An example of this is the self-driving car. This form of AI is capable of knowing the positions of countless cars on the road, and being able to respond by steering, accelerating, breaking etc. If you were to watch a self-driving car from the outside, you might think a human were driving. In that way, it does a job that would normally be considered a human role.
BUT at the same time, you can’t speak with a self-driving car and you can’t ask it how it’s feeling. A self-driving car would certainly not pass the Turing Test!
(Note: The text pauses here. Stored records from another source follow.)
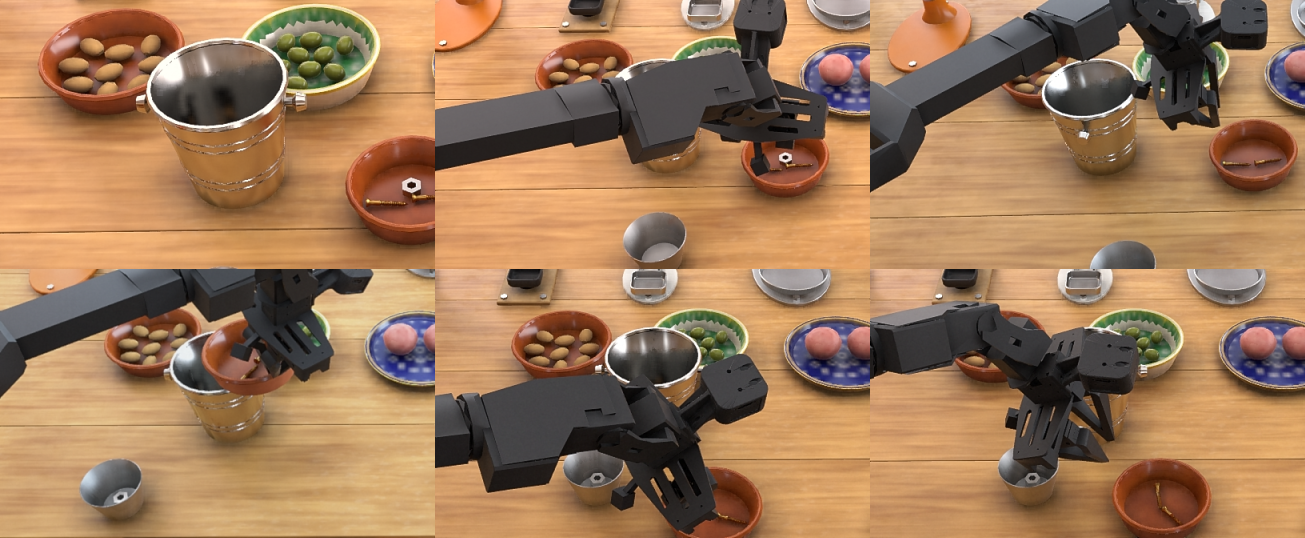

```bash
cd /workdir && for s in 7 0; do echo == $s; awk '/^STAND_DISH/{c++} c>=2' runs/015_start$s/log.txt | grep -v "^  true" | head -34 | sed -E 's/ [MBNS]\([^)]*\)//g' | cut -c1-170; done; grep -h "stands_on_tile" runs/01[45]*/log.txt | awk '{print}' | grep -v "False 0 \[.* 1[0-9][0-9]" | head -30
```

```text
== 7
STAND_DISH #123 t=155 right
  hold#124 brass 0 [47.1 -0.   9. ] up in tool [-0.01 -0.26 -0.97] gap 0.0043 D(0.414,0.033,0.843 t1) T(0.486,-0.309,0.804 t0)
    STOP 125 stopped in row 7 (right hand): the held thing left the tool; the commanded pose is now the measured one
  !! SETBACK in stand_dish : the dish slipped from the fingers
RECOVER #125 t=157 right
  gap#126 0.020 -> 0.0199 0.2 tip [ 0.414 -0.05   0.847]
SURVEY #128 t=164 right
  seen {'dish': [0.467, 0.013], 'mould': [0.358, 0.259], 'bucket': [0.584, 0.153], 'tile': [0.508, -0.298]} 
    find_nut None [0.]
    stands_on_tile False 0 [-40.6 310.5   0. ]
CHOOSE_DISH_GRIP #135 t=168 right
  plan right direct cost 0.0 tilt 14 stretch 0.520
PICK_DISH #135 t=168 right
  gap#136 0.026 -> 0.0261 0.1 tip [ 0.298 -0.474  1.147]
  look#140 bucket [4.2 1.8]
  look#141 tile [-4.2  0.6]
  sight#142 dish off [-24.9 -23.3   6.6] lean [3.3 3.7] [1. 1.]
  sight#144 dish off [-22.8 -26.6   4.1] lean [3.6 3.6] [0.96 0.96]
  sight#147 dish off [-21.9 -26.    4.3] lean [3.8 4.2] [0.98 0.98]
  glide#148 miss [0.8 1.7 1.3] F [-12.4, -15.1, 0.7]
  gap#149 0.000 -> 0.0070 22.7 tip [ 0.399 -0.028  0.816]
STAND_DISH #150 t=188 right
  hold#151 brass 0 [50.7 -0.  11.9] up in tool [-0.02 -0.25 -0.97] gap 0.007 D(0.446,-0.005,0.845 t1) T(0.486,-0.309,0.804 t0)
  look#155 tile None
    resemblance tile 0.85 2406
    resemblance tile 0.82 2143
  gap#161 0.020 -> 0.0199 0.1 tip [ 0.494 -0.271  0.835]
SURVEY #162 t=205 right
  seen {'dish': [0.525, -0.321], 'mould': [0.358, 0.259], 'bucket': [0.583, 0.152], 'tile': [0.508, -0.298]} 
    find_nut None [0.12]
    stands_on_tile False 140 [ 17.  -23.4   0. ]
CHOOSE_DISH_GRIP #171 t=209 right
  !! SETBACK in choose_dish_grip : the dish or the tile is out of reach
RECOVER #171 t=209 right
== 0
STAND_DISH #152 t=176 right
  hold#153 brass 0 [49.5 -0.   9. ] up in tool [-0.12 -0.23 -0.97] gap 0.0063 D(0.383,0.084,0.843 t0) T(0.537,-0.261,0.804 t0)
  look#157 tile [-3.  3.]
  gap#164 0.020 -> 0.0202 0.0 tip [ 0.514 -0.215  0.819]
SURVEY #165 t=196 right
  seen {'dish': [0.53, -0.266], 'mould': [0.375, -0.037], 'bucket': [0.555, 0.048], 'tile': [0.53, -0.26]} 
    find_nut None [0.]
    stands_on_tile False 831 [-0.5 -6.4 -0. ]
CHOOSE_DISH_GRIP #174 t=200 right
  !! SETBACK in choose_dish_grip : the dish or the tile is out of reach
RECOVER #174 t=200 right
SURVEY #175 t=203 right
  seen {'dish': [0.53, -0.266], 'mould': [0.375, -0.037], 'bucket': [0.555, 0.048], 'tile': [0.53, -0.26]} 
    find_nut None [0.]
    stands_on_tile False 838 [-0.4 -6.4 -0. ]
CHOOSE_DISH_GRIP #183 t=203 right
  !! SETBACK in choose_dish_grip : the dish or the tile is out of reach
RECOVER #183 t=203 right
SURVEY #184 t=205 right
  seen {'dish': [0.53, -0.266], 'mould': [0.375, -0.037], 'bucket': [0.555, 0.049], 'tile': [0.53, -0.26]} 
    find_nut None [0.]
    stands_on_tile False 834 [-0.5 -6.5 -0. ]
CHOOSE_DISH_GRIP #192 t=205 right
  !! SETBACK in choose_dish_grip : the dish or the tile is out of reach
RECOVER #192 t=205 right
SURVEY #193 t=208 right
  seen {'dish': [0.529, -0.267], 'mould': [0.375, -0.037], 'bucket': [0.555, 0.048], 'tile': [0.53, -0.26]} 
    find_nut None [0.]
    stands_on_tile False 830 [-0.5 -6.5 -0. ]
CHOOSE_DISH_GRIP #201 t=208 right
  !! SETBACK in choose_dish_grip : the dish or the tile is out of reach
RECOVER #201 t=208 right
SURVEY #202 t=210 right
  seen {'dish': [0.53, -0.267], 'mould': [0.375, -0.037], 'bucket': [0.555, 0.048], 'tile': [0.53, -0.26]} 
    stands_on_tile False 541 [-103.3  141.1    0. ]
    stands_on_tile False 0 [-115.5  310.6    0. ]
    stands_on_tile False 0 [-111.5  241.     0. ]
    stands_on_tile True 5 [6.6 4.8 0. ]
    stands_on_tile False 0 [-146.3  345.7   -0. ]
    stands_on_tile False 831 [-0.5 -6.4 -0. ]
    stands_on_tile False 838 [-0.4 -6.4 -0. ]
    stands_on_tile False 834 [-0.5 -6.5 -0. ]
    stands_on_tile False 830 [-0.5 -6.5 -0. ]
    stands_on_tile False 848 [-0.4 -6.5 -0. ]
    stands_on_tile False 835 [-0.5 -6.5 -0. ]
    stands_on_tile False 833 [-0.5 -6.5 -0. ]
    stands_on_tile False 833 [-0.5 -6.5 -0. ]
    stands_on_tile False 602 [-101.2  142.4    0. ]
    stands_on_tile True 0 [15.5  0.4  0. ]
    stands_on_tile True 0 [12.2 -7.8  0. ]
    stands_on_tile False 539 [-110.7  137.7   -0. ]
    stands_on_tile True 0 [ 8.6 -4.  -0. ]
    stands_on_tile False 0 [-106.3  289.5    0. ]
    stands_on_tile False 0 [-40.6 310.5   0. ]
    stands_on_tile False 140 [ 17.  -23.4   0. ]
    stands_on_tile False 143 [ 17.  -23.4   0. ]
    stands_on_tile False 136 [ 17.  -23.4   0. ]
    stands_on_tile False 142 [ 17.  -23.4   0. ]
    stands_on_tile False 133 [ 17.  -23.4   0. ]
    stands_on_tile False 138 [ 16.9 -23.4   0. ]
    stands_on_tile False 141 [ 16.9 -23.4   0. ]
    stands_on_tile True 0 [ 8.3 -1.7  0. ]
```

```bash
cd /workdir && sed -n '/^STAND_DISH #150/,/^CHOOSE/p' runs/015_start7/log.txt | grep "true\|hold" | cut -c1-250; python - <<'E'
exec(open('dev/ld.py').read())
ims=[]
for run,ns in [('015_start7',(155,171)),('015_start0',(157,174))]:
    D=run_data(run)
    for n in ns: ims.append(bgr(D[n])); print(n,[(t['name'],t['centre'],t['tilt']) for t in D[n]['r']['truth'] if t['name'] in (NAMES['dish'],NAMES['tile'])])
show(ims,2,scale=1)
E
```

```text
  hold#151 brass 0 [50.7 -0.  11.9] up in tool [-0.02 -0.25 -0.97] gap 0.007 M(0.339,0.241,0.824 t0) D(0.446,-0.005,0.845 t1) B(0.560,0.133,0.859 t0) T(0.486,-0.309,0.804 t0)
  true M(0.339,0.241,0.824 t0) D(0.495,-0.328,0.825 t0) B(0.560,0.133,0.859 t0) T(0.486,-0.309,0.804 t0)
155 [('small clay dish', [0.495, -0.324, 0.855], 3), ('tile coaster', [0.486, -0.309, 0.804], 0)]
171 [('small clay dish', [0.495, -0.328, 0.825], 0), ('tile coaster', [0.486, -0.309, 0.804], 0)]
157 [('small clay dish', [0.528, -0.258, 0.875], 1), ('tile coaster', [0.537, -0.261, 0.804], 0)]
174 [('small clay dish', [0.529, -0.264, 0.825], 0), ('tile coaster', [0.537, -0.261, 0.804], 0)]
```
Note: The Turing test is a test designed to measure the effectiveness of an AI. If you talk to an AI on a chat app, and you don’t know that it isn’t human, then it is considered to have “passed the Turing test.” Another example of weak AI is used when creating bad guys in computer games. These use programming in order to behave in a human-like manner, and to provide a challenge for the player.
However, the code is only useful in the context of the video game, and so it’s not about to turn into Skynet any time soon!
Weak AI might not sound as exciting, but it is being used for a huge range of extremely exciting things – from helping to treat disease, to improving the economy.
Conversely, the type of AI that we often see in science fiction, is what we know as “general AI.” This is AI that doesn’t have just one purpose, but that is designed to do everything that a human might be able to do. So you could play a word game with this AI, ask it how it’s feeling, or get it to look up something useful.
An example of a general AI is DeepMind, owned by Google. DeepMind is a company that has developed a “neural network,” that employs “general learning algorithms” to learn a huge range of different skills.
Many AIs such as IBM’s Watson are actually pre-programmed. That means that they work using a kind of flow chart, and will answer questions with the same answer every time. On the other hand, DeepMind is apparently able to think and respond via a “convolutional neural network.” Certain behaviors and reinforced and encouraged, and these will begin to become more prominent. This isn’t a perfect simulation of how a human brain works (cognitive behavioral psychology teaches us the importance of having internal dialogues and models for thinking), however it is the closest thing we currently have to a “true” general intelligence.
Machine learning on the other hand works differently. Machine learning utilizes huge data sets in order to gain surprising and almost frightening capabilities at times.
Machine learning essentially allows a piece of software to be “trained.” An obvious example of this would be computer vision.
Computer vision describes the ability that some machines have to understand visual information. An example is Google Lens, which can tell you what you’re pointing your phone’s camera at, whether that’s a type of flower, or a product you can buy in stores. Computer vision is necessary for self-driving cars to successfully navigate their environments, and it’s used by apps like Snapchat which use filters to change people’s faces.
How do these work? By looking at thousands and thousands of pictures of every type of object. While the machine learning algorithm will never understand what it is looking at, it can look for patterns in the data which will then be useful to identify those objects in future. For example, it might notice that faces are typically oval in shape, with a dark patch of hair on top. It then knows that if it sees an oval shape with a dark patch at the top, it’s possibly looking at a face. Machine learning has HUGE potential in just about every field. In futur e, it can be used to diagnose disease more accurately than a human doctor, to advise on financial decisions, to identify fraudulent bank transfers, and much more.
All of this has HUGE potential implications for internet marketing, and that’s what we’ll be exploring in the following chapters.
A while ago now, Google announced that it had become an AI-first company. While that might sound like meaningless marketing babble, the truth is that this determination actually has HUGE potential repercussions for marketers, businesses, and SEO.